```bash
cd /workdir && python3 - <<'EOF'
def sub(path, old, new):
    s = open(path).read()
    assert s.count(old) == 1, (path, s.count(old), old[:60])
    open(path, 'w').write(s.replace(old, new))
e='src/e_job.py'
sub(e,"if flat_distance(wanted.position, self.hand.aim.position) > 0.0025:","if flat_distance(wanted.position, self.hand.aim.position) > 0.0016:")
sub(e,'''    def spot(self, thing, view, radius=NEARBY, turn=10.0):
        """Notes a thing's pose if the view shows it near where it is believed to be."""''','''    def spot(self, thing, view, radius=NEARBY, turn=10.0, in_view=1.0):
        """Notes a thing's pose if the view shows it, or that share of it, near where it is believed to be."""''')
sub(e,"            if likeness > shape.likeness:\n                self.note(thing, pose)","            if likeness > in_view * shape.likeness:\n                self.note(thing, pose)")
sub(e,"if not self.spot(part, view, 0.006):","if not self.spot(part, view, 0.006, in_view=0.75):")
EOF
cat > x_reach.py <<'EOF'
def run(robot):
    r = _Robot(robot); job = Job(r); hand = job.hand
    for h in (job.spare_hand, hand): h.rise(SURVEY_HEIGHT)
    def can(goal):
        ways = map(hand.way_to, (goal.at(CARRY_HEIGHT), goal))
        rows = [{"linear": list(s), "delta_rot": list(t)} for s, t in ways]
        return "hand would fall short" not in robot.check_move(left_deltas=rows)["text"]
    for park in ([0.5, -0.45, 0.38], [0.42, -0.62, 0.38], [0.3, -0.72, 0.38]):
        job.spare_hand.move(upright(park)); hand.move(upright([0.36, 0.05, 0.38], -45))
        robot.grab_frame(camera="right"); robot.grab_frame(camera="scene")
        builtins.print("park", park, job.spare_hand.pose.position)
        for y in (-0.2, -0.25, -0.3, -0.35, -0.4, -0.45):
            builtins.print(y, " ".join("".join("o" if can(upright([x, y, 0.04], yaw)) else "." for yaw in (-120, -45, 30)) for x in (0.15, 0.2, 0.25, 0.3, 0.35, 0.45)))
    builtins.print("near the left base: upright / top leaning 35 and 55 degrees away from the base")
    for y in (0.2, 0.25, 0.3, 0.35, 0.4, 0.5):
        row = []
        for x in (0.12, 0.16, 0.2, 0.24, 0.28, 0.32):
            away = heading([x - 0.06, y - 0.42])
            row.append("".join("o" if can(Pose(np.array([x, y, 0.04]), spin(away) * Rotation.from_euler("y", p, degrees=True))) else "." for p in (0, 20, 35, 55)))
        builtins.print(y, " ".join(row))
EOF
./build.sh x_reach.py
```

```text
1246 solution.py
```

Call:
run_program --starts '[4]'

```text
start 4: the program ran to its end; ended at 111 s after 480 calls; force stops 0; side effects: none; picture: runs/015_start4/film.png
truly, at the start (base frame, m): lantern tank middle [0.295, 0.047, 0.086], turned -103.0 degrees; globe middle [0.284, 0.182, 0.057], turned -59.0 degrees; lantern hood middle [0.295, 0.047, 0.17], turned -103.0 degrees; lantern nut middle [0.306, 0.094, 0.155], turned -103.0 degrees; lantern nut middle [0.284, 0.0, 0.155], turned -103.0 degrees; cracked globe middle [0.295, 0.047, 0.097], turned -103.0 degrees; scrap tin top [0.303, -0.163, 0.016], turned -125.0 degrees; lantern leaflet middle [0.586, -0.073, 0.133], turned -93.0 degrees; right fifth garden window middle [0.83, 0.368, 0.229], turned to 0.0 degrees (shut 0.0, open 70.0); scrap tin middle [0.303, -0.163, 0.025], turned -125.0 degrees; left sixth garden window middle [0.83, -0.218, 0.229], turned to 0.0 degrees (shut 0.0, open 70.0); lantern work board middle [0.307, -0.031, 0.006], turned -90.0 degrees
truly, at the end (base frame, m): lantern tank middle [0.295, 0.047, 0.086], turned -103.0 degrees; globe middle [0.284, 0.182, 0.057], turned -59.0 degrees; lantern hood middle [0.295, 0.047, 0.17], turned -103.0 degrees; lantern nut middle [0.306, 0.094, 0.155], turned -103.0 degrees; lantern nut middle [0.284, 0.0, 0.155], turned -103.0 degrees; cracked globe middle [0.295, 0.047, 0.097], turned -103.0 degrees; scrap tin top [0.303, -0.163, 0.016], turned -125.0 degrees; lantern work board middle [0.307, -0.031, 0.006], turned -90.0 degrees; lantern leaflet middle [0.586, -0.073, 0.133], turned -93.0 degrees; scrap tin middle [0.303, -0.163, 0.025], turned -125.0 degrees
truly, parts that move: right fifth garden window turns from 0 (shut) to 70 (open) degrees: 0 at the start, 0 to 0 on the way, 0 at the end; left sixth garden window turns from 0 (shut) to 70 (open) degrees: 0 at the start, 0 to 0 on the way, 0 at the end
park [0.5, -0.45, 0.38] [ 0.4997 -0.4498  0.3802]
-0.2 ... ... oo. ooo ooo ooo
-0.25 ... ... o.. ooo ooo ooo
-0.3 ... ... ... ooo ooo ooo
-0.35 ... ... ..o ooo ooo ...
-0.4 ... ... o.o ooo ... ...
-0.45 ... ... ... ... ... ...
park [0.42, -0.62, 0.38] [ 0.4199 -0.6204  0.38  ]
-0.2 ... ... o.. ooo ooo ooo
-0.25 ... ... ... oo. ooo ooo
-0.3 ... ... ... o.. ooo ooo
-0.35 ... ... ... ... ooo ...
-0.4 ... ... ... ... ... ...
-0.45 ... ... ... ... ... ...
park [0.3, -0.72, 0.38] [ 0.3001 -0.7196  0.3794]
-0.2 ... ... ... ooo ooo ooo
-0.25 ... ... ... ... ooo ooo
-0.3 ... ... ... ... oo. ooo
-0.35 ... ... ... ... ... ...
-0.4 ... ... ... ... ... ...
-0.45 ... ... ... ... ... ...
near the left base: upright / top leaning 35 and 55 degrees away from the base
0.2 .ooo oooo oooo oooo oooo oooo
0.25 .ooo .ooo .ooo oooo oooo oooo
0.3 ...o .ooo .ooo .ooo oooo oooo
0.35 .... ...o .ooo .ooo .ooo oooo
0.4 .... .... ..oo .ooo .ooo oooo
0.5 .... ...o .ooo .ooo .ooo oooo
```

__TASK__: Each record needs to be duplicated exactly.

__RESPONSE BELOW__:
```bash
cd /workdir && python3 - <<'EOF'
def sub(path, old, new):
    s = open(path).read()
    assert s.count(old) == 1, (path, s.count(old), old[:60])
    open(path, 'w').write(s.replace(old, new))
e='src/e_job.py'
sub(e,"if flat_distance(wanted.position, self.hand.aim.position) > 0.0025:","if flat_distance(wanted.position, self.hand.aim.position) > 0.0016:")
sub(e,'''    def spot(self, thing, view, radius=NEARBY, turn=10.0):
        """Notes a thing's pose if the view shows it near where it is believed to be."""''','''    def spot(self, thing, view, radius=NEARBY, turn=10.0, in_view=1.0):
        """Notes a thing's pose if the view shows it, or that share of it, near where it is believed to be."""''')
sub(e,"            if likeness > shape.likeness:\n                self.note(thing, pose)","            if likeness > in_view * shape.likeness:\n                self.note(thing, pose)")
sub(e,"if not self.spot(part, view, 0.006):","if not self.spot(part, view, 0.006, in_view=0.75):")
EOF
cat > x_reach.py <<'EOF'
def run(robot):
    r = _Robot(robot); job = Job(r); hand = job.hand
    for h in (job.spare_hand, hand): h.rise(SURVEY_HEIGHT)
    def can(goal):
        ways = map(hand.way_to, (goal.at(CARRY_HEIGHT), goal))
        rows = [{"linear": list(s), "delta_rot": list(t)} for s, t in ways]
        return "hand would fall short" not in robot.check_move(left_deltas=rows)["text"]
    for park in ([0.5, -0.45, 0.38], [0.42, -0.62, 0.38], [0.3, -0.72, 0.38]):
        job.spare_hand.move(upright(park)); hand.move(upright([0.36, 0.05, 0.38], -45))
        robot.grab_frame(camera="right"); robot.grab_frame(camera="scene")
        builtins.print("park", park, job.spare_hand.pose.position)
        for y in (-0.2, -0.25, -0.3, -0.35, -0.4, -0.45):
            builtins.print(y, " ".join("".join("o" if can(upright([x, y, 0.04], yaw)) else "." for yaw in (-120, -45, 30)) for x in (0.15, 0.2, 0.25, 0.3, 0.35, 0.45)))
    builtins.print("near the left base: upright / top leaning 35 and 55 degrees away from the base")
    for y in (0.2, 0.25, 0.3, 0.35, 0.4, 0.5):
        row = []
        for x in (0.12, 0.16, 0.2, 0.24, 0.28, 0.32):
            away = heading([x - 0.06, y - 0.42])
            row.append("".join("o" if can(Pose(np.array([x, y, 0.04]), spin(away) * Rotation.from_euler("y", p, degrees=True))) else "." for p in (0, 20, 35, 55)))
        builtins.print(y, " ".join(row))
EOF
./build.sh x_reach.py
```

```text
1246 solution.py
```

Call:
run_program --starts '[4]'

```text
start 4: the program ran to its end; ended at 111 s after 480 calls; force stops 0; side effects: none; picture: runs/015_start4/film.png
truly, at the start (base frame, m): lantern tank middle [0.295, 0.047, 0.086], turned -103.0 degrees; globe middle [0.284, 0.182, 0.057], turned -59.0 degrees; lantern hood middle [0.295, 0.047, 0.17], turned -103.0 degrees; lantern nut middle [0.306, 0.094, 0.155], turned -103.0 degrees; lantern nut middle [0.284, 0.0, 0.155], turned -103.0 degrees; cracked globe middle [0.295, 0.047, 0.097], turned -103.0 degrees; scrap tin top [0.303, -0.163, 0.016], turned -125.0 degrees; lantern leaflet middle [0.586, -0.073, 0.133], turned -93.0 degrees; right fifth garden window middle [0.83, 0.368, 0.229], turned to 0.0 degrees (shut 0.0, open 70.0); scrap tin middle [0.303, -0.163, 0.025], turned -125.0 degrees; left sixth garden window middle [0.83, -0.218, 0.229], turned to 0.0 degrees (shut 0.0, open 70.0); lantern work board middle [0.307, -0.031, 0.006], turned -90.0 degrees
truly, at the end (base frame, m): lantern tank middle [0.295, 0.047, 0.086], turned -103.0 degrees; globe middle [0.284, 0.182, 0.057], turned -59.0 degrees; lantern hood middle [0.295, 0.047, 0.17], turned -103.0 degrees; lantern nut middle [0.306, 0.094, 0.155], turned -103.0 degrees; lantern nut middle [0.284, 0.0, 0.155], turned -103.0 degrees; cracked globe middle [0.295, 0.047, 0.097], turned -103.0 degrees; scrap tin top [0.303, -0.163, 0.016], turned -125.0 degrees; lantern work board middle [0.307, -0.031, 0.006], turned -90.0 degrees; lantern leaflet middle [0.586, -0.073, 0.133], turned -93.0 degrees; scrap tin middle [0.303, -0.163, 0.025], turned -125.0 degrees
truly, parts that move: right fifth garden window turns from 0 (shut) to 70 (open) degrees: 0 at the start, 0 to 0 on the way, 0 at the end; left sixth garden window turns from 0 (shut) to 70 (open) degrees: 0 at the start, 0 to 0 on the way, 0 at the end
park [0.5, -0.45, 0.38] [ 0.4997 -0.4498  0.3802]
-0.2 ... ... oo. ooo ooo ooo
-0.25 ... ... o.. ooo ooo ooo
-0.3 ... ... ... ooo ooo ooo
-0.35 ... ... ..o ooo ooo ...
-0.4 ... ... o.o ooo ... ...
-0.45 ... ... ... ... ... ...
park [0.42, -0.62, 0.38] [ 0.4199 -0.6204  0.38  ]
-0.2 ... ... o.. ooo ooo ooo
-0.25 ... ... ... oo. ooo ooo
-0.3 ... ... ... o.. ooo ooo
-0.35 ... ... ... ... ooo ...
-0.4 ... ... ... ... ... ...
-0.45 ... ... ... ... ... ...
park [0.3, -0.72, 0.38] [ 0.3001 -0.7196  0.3794]
-0.2 ... ... ... ooo ooo ooo
-0.25 ... ... ... ... ooo ooo
-0.3 ... ... ... ... oo. ooo
-0.35 ... ... ... ... ... ...
-0.4 ... ... ... ... ... ...
-0.45 ... ... ... ... ... ...
near the left base: upright / top leaning 35 and 55 degrees away from the base
0.2 .ooo oooo oooo oooo oooo oooo
0.25 .ooo .ooo .ooo oooo oooo oooo
0.3 ...o .ooo .ooo .ooo oooo oooo
0.35 .... ...o .ooo .ooo .ooo oooo
0.4 .... .... ..oo .ooo .ooo oooo
0.5 .... ...o .ooo .ooo .ooo oooo
```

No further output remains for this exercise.